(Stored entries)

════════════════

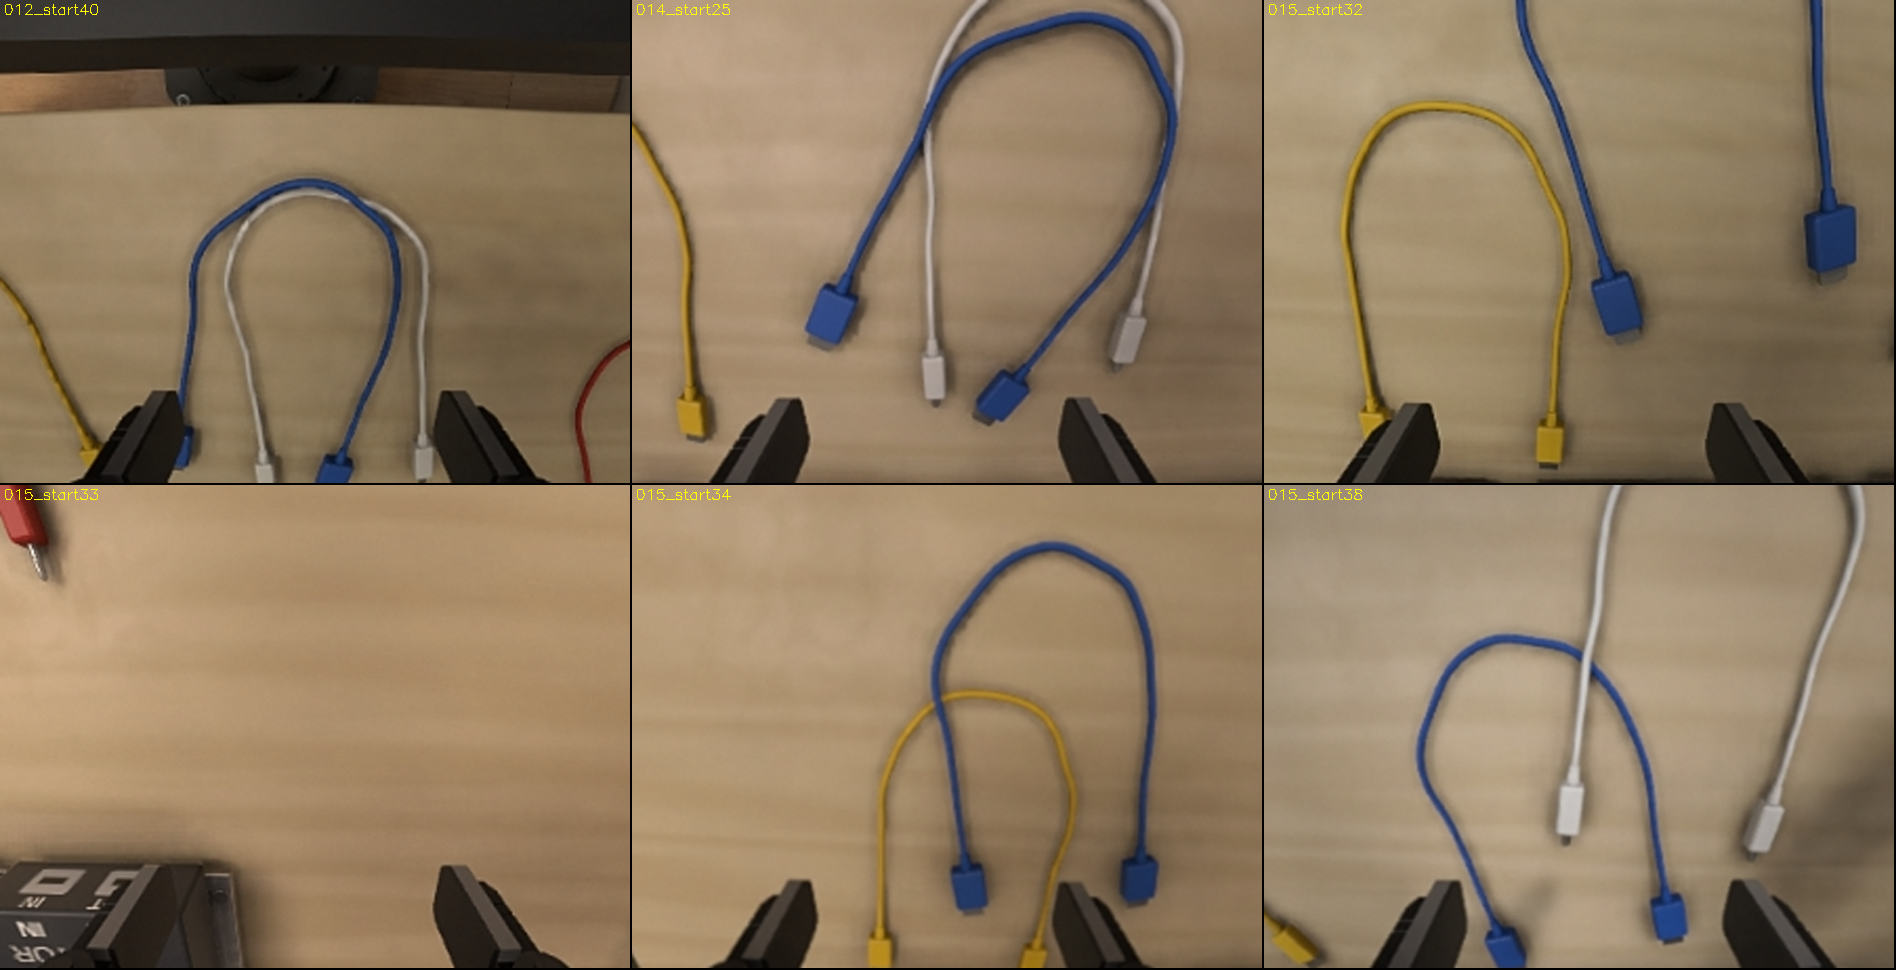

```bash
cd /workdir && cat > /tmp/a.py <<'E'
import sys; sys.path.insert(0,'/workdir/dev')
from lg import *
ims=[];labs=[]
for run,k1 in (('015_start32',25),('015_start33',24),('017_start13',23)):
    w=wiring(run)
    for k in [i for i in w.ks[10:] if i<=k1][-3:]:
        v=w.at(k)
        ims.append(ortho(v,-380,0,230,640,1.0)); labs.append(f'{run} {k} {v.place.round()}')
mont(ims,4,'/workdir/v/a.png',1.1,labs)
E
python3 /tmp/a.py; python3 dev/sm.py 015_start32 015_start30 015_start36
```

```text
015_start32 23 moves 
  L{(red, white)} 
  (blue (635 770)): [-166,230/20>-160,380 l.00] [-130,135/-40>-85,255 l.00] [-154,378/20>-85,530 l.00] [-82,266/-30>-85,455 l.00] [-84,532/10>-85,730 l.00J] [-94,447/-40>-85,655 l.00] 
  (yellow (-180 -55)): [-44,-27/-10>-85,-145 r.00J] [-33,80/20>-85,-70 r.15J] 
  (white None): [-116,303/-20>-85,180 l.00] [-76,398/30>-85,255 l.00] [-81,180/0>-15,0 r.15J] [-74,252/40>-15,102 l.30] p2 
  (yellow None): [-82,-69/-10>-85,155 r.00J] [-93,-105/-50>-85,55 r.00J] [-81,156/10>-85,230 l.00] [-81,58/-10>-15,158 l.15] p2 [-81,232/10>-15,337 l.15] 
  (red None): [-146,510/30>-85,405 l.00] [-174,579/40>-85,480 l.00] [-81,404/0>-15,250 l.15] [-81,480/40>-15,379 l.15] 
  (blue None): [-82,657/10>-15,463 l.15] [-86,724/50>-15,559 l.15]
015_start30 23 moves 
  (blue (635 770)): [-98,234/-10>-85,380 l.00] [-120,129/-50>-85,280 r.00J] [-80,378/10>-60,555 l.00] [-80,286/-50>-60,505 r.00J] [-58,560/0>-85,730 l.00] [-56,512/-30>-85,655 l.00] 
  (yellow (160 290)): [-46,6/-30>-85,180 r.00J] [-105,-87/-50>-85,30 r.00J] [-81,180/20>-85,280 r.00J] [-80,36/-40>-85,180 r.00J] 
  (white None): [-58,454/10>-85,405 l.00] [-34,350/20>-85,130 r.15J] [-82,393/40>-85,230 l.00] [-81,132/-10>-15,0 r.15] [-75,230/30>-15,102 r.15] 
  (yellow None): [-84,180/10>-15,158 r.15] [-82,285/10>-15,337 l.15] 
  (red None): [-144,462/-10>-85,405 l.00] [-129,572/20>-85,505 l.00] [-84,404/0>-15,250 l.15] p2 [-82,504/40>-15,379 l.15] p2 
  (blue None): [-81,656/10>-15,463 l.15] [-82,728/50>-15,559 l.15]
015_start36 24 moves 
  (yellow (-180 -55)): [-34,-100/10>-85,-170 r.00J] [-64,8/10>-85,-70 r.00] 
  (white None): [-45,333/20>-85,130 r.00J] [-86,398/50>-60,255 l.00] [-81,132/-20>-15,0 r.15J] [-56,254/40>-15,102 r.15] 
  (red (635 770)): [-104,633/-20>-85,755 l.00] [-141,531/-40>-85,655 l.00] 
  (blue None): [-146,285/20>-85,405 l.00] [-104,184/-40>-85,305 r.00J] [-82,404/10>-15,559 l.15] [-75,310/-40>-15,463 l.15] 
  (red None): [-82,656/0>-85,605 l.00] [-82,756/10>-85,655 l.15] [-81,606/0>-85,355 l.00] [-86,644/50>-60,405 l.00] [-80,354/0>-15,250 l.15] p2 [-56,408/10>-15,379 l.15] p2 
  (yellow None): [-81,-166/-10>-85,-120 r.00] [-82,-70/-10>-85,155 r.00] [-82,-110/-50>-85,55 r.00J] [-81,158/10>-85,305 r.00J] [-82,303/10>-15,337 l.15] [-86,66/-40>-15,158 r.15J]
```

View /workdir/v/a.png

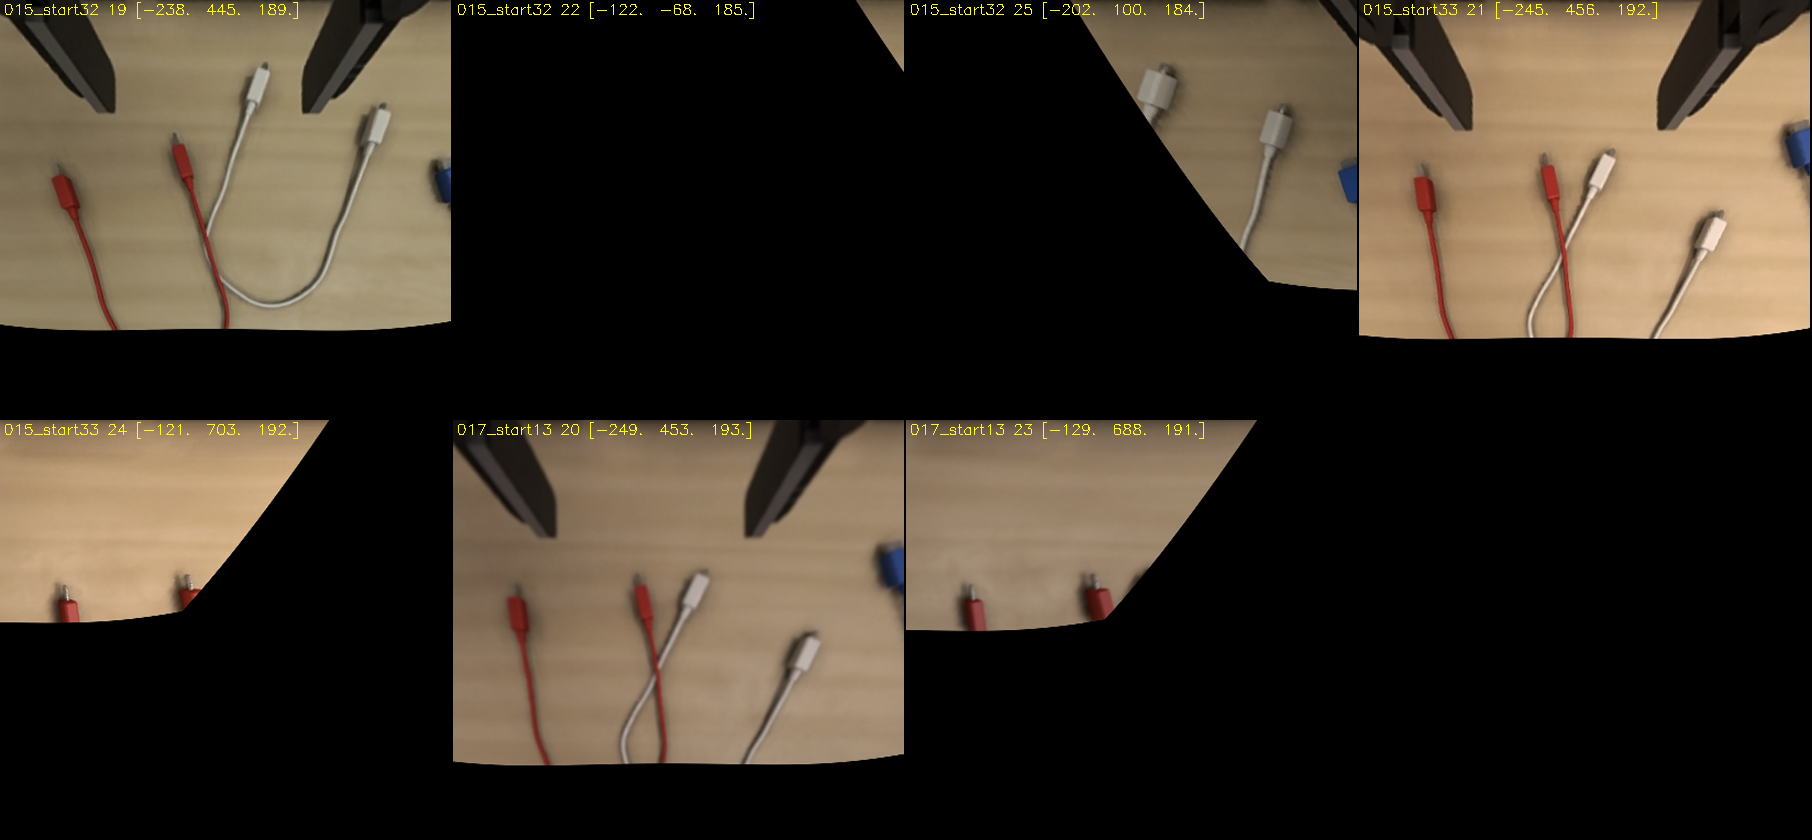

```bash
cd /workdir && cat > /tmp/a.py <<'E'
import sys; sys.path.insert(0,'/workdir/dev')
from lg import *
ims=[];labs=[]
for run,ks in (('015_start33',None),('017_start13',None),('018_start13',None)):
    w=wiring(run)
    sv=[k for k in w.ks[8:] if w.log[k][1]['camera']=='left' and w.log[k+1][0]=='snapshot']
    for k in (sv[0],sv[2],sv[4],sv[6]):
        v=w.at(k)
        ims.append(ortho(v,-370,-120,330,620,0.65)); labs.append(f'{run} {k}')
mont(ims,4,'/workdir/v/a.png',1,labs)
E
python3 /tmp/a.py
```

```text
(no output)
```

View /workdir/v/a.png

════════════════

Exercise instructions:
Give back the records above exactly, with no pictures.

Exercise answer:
```bash
cd /workdir && cat > /tmp/a.py <<'E'
import sys; sys.path.insert(0,'/workdir/dev')
from lg import *
ims=[];labs=[]
for run,k1 in (('015_start32',25),('015_start33',24),('017_start13',23)):
    w=wiring(run)
    for k in [i for i in w.ks[10:] if i<=k1][-3:]:
        v=w.at(k)
        ims.append(ortho(v,-380,0,230,640,1.0)); labs.append(f'{run} {k} {v.place.round()}')
mont(ims,4,'/workdir/v/a.png',1.1,labs)
E
python3 /tmp/a.py; python3 dev/sm.py 015_start32 015_start30 015_start36
```

```text
015_start32 23 moves 
  L{(red, white)} 
  (blue (635 770)): [-166,230/20>-160,380 l.00] [-130,135/-40>-85,255 l.00] [-154,378/20>-85,530 l.00] [-82,266/-30>-85,455 l.00] [-84,532/10>-85,730 l.00J] [-94,447/-40>-85,655 l.00] 
  (yellow (-180 -55)): [-44,-27/-10>-85,-145 r.00J] [-33,80/20>-85,-70 r.15J] 
  (white None): [-116,303/-20>-85,180 l.00] [-76,398/30>-85,255 l.00] [-81,180/0>-15,0 r.15J] [-74,252/40>-15,102 l.30] p2 
  (yellow None): [-82,-69/-10>-85,155 r.00J] [-93,-105/-50>-85,55 r.00J] [-81,156/10>-85,230 l.00] [-81,58/-10>-15,158 l.15] p2 [-81,232/10>-15,337 l.15] 
  (red None): [-146,510/30>-85,405 l.00] [-174,579/40>-85,480 l.00] [-81,404/0>-15,250 l.15] [-81,480/40>-15,379 l.15] 
  (blue None): [-82,657/10>-15,463 l.15] [-86,724/50>-15,559 l.15]
015_start30 23 moves 
  (blue (635 770)): [-98,234/-10>-85,380 l.00] [-120,129/-50>-85,280 r.00J] [-80,378/10>-60,555 l.00] [-80,286/-50>-60,505 r.00J] [-58,560/0>-85,730 l.00] [-56,512/-30>-85,655 l.00] 
  (yellow (160 290)): [-46,6/-30>-85,180 r.00J] [-105,-87/-50>-85,30 r.00J] [-81,180/20>-85,280 r.00J] [-80,36/-40>-85,180 r.00J] 
  (white None): [-58,454/10>-85,405 l.00] [-34,350/20>-85,130 r.15J] [-82,393/40>-85,230 l.00] [-81,132/-10>-15,0 r.15] [-75,230/30>-15,102 r.15] 
  (yellow None): [-84,180/10>-15,158 r.15] [-82,285/10>-15,337 l.15] 
  (red None): [-144,462/-10>-85,405 l.00] [-129,572/20>-85,505 l.00] [-84,404/0>-15,250 l.15] p2 [-82,504/40>-15,379 l.15] p2 
  (blue None): [-81,656/10>-15,463 l.15] [-82,728/50>-15,559 l.15]
015_start36 24 moves 
  (yellow (-180 -55)): [-34,-100/10>-85,-170 r.00J] [-64,8/10>-85,-70 r.00] 
  (white None): [-45,333/20>-85,130 r.00J] [-86,398/50>-60,255 l.00] [-81,132/-20>-15,0 r.15J] [-56,254/40>-15,102 r.15] 
  (red (635 770)): [-104,633/-20>-85,755 l.00] [-141,531/-40>-85,655 l.00] 
  (blue None): [-146,285/20>-85,405 l.00] [-104,184/-40>-85,305 r.00J] [-82,404/10>-15,559 l.15] [-75,310/-40>-15,463 l.15] 
  (red None): [-82,656/0>-85,605 l.00] [-82,756/10>-85,655 l.15] [-81,606/0>-85,355 l.00] [-86,644/50>-60,405 l.00] [-80,354/0>-15,250 l.15] p2 [-56,408/10>-15,379 l.15] p2 
  (yellow None): [-81,-166/-10>-85,-120 r.00] [-82,-70/-10>-85,155 r.00] [-82,-110/-50>-85,55 r.00J] [-81,158/10>-85,305 r.00J] [-82,303/10>-15,337 l.15] [-86,66/-40>-15,158 r.15J]
```

View /workdir/v/a.png


```bash
cd /workdir && cat > /tmp/a.py <<'E'
import sys; sys.path.insert(0,'/workdir/dev')
from lg import *
ims=[];labs=[]
for run,ks in (('015_start33',None),('017_start13',None),('018_start13',None)):
    w=wiring(run)
    sv=[k for k in w.ks[8:] if w.log[k][1]['camera']=='left' and w.log[k+1][0]=='snapshot']
    for k in (sv[0],sv[2],sv[4],sv[6]):
        v=w.at(k)
        ims.append(ortho(v,-370,-120,330,620,0.65)); labs.append(f'{run} {k}')
mont(ims,4,'/workdir/v/a.png',1,labs)
E
python3 /tmp/a.py
```

```text
(no output)
```

View /workdir/v/a.png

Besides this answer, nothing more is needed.